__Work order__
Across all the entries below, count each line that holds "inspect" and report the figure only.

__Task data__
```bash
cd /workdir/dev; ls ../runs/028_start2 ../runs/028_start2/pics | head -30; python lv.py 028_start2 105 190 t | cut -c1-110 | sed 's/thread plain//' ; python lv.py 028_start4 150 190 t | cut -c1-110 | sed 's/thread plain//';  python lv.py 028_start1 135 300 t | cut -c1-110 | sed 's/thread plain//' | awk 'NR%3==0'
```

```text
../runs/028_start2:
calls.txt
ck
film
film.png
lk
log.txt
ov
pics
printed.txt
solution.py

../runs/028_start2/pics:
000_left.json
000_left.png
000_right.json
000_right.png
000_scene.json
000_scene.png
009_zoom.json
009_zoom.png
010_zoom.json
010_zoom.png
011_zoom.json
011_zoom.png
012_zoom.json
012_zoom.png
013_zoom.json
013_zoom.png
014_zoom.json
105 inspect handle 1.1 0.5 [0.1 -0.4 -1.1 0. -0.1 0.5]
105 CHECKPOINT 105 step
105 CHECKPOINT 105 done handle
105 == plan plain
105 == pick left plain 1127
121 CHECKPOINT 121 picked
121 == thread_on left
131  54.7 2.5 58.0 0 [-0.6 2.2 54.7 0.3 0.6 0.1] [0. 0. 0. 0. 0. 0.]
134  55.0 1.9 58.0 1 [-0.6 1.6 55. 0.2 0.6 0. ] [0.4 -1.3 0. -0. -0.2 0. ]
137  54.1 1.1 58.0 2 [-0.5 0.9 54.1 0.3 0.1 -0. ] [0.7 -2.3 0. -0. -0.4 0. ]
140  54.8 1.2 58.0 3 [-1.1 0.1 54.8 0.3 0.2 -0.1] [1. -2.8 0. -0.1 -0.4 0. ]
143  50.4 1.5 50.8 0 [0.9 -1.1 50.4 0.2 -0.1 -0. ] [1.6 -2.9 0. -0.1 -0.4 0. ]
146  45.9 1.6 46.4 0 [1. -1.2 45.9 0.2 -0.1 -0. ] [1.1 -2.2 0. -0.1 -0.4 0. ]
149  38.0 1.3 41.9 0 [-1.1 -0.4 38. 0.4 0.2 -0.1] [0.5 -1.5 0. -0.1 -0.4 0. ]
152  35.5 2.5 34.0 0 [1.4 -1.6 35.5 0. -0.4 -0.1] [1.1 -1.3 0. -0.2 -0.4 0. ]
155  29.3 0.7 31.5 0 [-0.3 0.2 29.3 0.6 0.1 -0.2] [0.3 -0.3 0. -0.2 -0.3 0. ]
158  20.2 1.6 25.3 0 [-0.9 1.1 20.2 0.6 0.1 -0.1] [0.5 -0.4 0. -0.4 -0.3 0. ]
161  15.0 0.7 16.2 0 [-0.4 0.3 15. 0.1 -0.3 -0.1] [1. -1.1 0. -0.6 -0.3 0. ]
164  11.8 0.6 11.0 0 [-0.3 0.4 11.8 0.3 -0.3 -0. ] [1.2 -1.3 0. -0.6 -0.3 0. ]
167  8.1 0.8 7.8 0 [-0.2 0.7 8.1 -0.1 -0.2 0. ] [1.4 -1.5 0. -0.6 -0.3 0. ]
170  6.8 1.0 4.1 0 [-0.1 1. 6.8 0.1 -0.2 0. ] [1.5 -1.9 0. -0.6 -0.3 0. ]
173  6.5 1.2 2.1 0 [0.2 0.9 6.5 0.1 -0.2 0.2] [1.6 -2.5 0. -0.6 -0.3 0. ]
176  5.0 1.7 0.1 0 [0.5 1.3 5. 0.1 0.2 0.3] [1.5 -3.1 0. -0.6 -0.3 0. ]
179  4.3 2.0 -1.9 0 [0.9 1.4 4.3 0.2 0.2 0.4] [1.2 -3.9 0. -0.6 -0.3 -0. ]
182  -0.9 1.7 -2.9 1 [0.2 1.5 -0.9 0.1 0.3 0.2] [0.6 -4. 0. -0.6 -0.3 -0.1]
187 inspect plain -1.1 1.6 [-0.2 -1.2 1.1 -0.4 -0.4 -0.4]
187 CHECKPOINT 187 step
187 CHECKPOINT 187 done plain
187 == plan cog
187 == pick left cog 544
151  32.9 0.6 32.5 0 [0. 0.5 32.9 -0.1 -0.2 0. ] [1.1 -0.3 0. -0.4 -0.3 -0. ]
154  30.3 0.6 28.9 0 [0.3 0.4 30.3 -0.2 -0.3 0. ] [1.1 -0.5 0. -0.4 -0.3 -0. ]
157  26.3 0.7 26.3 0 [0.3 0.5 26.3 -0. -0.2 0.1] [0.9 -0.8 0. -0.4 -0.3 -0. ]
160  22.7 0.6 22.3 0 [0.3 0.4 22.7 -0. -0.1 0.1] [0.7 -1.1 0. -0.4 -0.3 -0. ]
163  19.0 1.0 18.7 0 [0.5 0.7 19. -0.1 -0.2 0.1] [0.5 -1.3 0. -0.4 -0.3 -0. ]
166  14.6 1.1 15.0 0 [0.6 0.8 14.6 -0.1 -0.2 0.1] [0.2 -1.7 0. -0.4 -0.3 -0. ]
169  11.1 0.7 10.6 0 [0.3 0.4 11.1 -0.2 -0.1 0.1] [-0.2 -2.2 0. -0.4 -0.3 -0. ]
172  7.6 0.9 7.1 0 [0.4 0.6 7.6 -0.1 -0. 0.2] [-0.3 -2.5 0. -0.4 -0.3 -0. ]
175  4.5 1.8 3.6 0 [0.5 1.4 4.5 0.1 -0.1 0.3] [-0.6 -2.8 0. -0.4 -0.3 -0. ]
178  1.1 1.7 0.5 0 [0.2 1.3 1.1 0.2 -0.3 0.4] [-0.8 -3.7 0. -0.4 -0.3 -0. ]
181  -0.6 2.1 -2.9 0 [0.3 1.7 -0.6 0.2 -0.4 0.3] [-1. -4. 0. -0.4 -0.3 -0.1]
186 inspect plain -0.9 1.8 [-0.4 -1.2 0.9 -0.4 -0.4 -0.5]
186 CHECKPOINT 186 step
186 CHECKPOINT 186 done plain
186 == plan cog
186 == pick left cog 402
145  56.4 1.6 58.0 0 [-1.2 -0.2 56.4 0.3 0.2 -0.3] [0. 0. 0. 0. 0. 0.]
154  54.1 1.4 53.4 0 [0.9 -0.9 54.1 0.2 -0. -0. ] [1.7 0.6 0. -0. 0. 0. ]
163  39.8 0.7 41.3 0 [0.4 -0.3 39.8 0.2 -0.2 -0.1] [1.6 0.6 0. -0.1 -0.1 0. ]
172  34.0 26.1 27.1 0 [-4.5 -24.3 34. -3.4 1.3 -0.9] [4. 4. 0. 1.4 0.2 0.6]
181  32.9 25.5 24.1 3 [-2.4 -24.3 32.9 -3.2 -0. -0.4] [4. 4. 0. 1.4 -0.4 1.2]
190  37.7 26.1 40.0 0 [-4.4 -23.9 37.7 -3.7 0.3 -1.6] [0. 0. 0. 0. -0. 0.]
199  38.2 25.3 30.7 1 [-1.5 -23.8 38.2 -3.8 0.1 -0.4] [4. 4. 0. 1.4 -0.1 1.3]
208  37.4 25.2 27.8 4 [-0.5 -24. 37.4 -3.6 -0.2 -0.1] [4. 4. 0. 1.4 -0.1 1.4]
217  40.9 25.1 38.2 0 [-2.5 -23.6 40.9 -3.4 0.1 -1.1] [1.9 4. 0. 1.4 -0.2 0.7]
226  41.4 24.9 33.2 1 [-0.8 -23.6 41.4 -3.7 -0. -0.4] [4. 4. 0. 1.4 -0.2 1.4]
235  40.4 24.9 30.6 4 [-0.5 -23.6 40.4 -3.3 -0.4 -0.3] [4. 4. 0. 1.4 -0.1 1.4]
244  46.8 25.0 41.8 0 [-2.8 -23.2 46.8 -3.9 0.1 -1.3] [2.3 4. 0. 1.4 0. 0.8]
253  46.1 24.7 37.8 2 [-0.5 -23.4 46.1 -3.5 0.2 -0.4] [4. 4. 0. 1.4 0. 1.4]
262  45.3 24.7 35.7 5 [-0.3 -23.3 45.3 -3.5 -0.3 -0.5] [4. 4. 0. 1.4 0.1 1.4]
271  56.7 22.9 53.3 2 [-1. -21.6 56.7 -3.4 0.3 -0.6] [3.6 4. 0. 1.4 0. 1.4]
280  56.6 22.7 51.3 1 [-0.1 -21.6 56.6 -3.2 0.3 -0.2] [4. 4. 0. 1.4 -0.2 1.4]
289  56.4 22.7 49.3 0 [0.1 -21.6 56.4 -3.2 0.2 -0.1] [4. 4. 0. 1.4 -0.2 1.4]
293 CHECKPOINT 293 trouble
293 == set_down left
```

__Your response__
3